As with 913 Otila, 997 Priska and 1144 Oda, Reinmuth selected names from this calendar due to his many asteroid discoveries that he had trouble thinking of proper names. These names are not related to the discoverer's contemporaries. The author of the Dictionary of Minor Planet Names learned about Reinmuth's source of inspiration from private communications with Dutch astronomer Ingrid van Houten-Groeneveld, who worked as a young astronomer at Heidelberg.

== Physical characteristics ==

In the Bus–Binzel SMASS classification, Otthild is a common, stony S-type asteroid.

=== Rotation period ===

In October 2005, a rotational lightcurve of Otthild was obtained from photometric observations by European observers Reiner Stoss, Jaume Nomen, Salvador Sánchez
, Raoul Behrend and Laurent Bernasconi. Lightcurve analysis gave a rotation period of 5.9473±0.0001 hours with a relatively low brightness amplitude of 0.15±0.01 magnitude (U=2+), which is indicative of a regular shape.

=== Poles ===

A modeled lightcurve gave a concurring sidereal period of 5.94819 hours using data from the Uppsala Asteroid Photometric Catalogue, the Palomar Transient Factory survey, and individual observers (such as above), as well as sparse-in-time photometry from the NOFS, the Catalina Sky Survey, and the La Palma surveys . The study also determined two spin axes of (183.0°, −50.0°) and (41.0°, −39.0°) in ecliptic coordinates (λ, β).
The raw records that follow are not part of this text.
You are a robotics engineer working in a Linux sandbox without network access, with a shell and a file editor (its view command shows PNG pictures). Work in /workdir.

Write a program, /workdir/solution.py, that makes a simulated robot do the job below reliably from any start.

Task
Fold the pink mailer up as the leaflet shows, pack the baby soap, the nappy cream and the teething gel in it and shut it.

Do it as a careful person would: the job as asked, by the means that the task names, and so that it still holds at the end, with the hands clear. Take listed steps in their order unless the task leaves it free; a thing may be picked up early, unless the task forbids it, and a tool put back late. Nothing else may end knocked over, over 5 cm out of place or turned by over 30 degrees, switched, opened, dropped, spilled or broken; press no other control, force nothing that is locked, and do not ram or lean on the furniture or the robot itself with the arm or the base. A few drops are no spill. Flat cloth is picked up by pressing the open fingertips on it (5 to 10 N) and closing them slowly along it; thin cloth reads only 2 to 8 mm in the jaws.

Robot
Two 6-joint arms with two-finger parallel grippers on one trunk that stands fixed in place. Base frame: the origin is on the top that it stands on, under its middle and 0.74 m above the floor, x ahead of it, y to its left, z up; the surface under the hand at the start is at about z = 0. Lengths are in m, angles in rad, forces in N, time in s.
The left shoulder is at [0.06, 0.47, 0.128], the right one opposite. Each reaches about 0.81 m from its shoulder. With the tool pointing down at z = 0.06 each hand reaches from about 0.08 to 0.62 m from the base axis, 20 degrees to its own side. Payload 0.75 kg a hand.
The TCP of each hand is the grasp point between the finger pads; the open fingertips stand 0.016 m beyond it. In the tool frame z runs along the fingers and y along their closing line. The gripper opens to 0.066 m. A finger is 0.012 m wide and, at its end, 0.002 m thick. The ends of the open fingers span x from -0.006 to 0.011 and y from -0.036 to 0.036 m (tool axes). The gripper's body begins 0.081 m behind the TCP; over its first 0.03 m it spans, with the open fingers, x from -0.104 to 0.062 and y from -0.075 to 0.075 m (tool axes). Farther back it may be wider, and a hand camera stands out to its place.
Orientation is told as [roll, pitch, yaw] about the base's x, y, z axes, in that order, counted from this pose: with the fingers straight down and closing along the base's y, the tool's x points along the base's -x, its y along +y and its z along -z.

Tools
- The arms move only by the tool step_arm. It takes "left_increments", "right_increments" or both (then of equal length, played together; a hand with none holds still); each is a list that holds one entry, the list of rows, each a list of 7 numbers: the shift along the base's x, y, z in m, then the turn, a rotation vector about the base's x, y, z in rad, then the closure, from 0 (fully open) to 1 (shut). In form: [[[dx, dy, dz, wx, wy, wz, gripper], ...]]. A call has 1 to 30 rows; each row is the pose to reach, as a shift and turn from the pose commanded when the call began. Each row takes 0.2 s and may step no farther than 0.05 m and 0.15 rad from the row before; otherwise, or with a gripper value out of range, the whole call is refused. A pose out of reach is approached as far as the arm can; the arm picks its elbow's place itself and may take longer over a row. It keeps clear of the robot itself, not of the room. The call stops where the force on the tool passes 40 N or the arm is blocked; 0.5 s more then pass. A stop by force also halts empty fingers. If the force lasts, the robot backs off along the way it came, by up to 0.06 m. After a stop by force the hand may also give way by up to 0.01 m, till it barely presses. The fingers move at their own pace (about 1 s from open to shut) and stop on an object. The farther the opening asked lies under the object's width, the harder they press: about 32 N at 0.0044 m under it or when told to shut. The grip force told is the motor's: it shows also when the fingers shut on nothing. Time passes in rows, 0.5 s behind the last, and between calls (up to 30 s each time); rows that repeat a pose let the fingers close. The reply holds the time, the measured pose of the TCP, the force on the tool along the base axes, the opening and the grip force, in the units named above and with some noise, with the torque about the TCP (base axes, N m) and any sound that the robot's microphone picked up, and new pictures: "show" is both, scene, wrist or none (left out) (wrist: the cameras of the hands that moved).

=== Diameter and albedo ===

According to the survey carried out by the NEOWISE mission of NASA's Wide-field Infrared Survey Explorer, Otthild measures (20.786±1.371) kilometers in diameter and its surface has an albedo of (0.310±0.036). The Japanese Akari satellite and the Infrared Astronomical Satellite IRAS determined a somewhat larger diameter of (24.34±0.61) and (24.42±1.6) kilometers with an albedo of (0.227±0.013) and (0.2247±0.032), respectively. The Collaborative Asteroid Lightcurve Link derives an albedo of 0.2136 and a diameter of 24.36 kilometers based on an absolute magnitude of 10.36.